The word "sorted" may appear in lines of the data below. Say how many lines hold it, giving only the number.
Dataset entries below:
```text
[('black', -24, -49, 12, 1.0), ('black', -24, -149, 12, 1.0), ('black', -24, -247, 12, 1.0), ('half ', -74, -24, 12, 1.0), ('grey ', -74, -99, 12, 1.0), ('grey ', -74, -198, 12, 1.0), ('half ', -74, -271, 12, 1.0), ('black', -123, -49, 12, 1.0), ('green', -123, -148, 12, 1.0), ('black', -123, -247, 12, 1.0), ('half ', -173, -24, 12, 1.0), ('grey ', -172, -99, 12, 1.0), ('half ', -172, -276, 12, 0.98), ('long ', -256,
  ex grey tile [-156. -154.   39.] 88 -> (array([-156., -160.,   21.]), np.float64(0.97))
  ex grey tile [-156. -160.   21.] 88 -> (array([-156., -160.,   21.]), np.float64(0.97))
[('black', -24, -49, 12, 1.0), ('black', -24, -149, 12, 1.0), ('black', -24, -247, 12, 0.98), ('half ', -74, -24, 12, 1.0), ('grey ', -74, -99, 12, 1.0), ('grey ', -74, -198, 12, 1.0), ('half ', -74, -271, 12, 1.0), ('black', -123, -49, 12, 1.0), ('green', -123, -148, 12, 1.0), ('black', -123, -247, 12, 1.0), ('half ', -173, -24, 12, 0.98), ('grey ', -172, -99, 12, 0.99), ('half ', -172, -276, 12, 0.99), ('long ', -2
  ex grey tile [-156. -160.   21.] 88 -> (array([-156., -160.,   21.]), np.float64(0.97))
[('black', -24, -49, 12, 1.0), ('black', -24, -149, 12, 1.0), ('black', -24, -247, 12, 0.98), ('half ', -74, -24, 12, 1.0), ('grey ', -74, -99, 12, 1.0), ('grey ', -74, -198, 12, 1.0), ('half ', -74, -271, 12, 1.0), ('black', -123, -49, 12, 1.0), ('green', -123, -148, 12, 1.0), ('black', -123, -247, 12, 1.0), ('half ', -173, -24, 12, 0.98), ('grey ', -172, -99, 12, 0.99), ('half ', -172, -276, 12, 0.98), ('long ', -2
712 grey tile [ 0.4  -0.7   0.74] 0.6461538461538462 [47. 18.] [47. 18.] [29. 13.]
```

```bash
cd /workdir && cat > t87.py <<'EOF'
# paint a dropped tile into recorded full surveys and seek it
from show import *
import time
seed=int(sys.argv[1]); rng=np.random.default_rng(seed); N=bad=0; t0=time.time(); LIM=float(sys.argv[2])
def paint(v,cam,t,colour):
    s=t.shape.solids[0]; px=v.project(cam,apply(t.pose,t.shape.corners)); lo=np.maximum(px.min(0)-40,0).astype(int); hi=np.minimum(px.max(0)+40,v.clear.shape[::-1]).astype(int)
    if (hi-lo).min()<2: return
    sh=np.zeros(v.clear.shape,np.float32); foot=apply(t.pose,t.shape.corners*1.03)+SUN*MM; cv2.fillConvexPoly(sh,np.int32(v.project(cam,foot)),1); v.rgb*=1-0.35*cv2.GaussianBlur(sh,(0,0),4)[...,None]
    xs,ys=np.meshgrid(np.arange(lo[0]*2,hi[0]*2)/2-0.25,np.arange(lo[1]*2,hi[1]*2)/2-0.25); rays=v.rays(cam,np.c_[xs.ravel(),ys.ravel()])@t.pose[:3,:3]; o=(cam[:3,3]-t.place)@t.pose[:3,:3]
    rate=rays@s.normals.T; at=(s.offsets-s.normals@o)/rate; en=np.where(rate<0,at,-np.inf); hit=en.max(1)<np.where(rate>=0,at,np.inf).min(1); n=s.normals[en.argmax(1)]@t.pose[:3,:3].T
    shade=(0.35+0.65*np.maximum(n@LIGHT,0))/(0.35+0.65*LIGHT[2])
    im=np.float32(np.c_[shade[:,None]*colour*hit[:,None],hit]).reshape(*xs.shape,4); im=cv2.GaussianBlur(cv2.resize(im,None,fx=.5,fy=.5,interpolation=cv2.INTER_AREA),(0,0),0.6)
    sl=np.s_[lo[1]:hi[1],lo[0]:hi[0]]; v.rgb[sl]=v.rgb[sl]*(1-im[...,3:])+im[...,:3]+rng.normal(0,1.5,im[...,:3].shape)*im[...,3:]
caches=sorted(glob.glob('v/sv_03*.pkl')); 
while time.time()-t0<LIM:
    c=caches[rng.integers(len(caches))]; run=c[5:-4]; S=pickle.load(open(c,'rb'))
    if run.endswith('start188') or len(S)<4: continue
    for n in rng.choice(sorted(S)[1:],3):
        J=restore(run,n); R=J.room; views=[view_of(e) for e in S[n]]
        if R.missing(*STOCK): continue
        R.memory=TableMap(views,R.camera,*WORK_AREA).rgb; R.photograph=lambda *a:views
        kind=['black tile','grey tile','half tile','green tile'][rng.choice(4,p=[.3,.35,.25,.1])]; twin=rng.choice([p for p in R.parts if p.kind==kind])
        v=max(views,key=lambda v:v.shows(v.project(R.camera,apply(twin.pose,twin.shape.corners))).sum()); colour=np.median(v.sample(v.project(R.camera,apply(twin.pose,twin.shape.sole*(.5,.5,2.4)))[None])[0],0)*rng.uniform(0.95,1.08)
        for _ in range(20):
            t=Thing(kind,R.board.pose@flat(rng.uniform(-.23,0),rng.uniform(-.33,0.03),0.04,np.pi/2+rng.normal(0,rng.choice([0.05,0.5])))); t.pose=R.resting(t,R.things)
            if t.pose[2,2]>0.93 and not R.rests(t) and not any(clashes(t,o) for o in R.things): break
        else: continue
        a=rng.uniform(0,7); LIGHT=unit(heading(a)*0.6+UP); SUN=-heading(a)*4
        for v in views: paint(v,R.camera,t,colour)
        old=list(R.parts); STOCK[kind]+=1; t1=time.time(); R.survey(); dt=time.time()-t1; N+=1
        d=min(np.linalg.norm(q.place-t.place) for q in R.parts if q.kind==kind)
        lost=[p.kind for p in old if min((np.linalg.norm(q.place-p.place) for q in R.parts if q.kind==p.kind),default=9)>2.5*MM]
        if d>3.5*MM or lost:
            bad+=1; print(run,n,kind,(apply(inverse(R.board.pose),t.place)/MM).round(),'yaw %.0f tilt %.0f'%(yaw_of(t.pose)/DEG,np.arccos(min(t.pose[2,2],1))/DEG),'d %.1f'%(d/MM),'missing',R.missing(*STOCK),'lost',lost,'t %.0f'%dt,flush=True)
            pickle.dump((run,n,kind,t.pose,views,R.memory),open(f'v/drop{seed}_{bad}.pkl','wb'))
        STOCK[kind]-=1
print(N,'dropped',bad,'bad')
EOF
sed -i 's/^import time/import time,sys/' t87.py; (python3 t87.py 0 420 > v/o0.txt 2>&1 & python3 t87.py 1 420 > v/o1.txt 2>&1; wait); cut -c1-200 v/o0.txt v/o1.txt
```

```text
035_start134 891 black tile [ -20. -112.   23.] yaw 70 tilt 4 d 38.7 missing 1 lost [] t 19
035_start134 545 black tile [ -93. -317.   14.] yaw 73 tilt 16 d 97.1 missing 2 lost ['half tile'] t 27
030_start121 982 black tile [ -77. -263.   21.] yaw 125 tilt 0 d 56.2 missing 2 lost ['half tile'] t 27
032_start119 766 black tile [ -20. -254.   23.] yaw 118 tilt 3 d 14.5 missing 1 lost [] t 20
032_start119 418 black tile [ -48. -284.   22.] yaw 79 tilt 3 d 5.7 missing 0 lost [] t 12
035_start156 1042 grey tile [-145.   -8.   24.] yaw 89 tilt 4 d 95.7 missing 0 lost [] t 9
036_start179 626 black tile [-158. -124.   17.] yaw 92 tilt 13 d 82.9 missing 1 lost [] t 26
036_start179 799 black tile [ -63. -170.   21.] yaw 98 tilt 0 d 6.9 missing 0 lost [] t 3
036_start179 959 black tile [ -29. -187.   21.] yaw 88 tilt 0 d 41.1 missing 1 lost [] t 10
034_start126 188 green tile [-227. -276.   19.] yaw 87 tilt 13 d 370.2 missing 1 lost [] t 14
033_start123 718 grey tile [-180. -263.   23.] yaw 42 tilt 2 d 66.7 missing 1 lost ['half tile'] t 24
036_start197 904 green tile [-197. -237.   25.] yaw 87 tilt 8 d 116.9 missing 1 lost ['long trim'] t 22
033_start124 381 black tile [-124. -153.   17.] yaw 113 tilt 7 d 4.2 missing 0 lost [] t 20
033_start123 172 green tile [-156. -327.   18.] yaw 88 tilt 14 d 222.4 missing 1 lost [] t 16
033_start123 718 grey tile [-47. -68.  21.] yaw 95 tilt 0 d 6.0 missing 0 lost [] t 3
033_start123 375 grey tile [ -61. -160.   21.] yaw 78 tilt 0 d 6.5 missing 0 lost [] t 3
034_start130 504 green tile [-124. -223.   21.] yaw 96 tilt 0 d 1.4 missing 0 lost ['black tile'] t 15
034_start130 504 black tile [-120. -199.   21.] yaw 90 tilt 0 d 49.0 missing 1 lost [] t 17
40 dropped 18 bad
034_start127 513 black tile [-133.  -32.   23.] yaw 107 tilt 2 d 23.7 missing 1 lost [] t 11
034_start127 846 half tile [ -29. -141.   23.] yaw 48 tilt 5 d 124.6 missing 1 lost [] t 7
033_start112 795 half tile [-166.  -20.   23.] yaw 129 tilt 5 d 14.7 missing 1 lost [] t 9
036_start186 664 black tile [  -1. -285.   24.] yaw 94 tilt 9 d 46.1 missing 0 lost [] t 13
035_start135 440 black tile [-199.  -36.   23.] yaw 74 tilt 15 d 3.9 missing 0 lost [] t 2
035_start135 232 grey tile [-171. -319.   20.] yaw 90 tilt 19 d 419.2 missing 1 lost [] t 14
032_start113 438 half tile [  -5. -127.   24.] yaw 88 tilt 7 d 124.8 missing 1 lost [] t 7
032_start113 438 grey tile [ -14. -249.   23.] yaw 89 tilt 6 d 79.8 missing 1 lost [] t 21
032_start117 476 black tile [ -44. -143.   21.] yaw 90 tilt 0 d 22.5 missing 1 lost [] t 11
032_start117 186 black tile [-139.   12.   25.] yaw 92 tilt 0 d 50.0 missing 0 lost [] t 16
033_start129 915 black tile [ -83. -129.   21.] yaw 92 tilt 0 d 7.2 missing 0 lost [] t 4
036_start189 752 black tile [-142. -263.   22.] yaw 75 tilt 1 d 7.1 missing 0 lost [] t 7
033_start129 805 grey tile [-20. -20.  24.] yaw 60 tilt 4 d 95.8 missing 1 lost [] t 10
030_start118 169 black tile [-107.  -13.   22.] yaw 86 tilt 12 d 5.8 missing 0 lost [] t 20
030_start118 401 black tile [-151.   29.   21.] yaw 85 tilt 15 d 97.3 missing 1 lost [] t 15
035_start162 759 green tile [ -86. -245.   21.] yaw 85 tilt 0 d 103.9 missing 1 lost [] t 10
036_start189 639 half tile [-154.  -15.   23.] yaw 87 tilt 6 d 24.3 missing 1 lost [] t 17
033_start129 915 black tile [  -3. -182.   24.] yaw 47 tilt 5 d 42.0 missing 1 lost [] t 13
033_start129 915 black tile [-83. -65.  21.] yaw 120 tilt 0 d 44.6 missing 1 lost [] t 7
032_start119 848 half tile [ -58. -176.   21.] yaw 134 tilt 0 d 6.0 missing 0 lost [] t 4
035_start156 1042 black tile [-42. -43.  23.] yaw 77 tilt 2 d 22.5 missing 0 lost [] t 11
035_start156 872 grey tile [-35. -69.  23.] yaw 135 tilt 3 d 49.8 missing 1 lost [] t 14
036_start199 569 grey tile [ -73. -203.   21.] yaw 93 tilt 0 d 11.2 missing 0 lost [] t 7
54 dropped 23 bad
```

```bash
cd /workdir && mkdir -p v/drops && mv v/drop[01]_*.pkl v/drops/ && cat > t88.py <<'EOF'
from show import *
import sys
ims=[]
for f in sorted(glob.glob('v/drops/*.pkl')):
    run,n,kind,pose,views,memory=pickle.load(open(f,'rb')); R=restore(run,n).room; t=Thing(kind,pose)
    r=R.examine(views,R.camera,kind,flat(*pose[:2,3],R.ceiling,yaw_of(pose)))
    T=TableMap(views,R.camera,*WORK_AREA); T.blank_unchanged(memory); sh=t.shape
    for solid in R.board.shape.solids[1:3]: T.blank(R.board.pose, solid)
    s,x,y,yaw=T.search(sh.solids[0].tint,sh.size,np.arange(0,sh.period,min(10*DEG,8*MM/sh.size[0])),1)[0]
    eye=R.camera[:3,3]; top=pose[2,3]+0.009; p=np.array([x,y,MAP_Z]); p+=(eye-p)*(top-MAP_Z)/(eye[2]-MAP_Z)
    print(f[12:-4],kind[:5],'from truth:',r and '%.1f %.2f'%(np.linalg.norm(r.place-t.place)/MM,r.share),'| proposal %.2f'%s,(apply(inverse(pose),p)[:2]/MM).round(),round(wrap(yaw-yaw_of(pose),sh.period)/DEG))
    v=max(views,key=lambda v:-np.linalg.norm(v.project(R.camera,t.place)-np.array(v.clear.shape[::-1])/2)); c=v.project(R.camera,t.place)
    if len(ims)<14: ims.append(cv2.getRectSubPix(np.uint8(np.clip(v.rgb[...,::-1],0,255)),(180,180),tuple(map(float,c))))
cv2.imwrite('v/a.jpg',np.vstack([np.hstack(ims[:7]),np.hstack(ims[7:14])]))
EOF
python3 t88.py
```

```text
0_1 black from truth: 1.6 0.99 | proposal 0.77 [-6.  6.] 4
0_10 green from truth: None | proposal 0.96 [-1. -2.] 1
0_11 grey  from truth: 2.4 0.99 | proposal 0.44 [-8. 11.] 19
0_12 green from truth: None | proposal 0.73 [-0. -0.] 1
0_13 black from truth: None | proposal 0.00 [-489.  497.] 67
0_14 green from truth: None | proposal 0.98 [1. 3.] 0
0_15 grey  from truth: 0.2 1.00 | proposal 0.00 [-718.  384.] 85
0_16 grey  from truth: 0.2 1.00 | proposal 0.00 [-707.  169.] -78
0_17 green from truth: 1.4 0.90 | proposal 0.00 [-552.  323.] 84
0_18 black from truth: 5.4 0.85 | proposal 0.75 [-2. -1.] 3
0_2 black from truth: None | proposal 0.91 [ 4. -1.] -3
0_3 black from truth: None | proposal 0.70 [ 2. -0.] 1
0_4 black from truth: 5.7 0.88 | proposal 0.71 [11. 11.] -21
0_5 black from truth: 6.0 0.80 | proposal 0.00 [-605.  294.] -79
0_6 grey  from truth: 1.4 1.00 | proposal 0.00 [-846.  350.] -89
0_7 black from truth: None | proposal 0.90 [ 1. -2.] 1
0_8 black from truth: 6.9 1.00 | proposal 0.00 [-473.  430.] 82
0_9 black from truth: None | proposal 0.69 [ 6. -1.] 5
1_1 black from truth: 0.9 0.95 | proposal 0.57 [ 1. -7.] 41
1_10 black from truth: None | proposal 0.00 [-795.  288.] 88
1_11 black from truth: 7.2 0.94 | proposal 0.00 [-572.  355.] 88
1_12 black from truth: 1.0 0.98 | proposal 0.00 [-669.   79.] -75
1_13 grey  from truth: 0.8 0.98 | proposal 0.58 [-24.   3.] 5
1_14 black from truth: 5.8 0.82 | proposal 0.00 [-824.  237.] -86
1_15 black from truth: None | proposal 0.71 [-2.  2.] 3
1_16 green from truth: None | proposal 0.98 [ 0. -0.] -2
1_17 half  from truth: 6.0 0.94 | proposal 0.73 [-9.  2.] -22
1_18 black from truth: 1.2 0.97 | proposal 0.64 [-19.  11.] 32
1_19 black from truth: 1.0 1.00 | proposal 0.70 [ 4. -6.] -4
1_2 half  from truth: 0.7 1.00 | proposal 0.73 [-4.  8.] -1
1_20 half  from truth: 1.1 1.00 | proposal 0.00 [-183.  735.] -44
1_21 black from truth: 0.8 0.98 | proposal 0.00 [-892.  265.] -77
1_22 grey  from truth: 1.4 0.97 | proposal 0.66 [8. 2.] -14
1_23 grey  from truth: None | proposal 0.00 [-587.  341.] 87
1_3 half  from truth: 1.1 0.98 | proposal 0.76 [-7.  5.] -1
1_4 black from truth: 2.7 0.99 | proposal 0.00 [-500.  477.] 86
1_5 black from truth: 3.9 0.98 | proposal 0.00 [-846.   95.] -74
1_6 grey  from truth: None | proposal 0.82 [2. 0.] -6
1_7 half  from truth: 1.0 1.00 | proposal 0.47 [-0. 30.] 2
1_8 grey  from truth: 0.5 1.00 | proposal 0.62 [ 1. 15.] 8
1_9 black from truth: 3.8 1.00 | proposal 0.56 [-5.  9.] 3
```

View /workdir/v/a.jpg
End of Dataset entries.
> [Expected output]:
3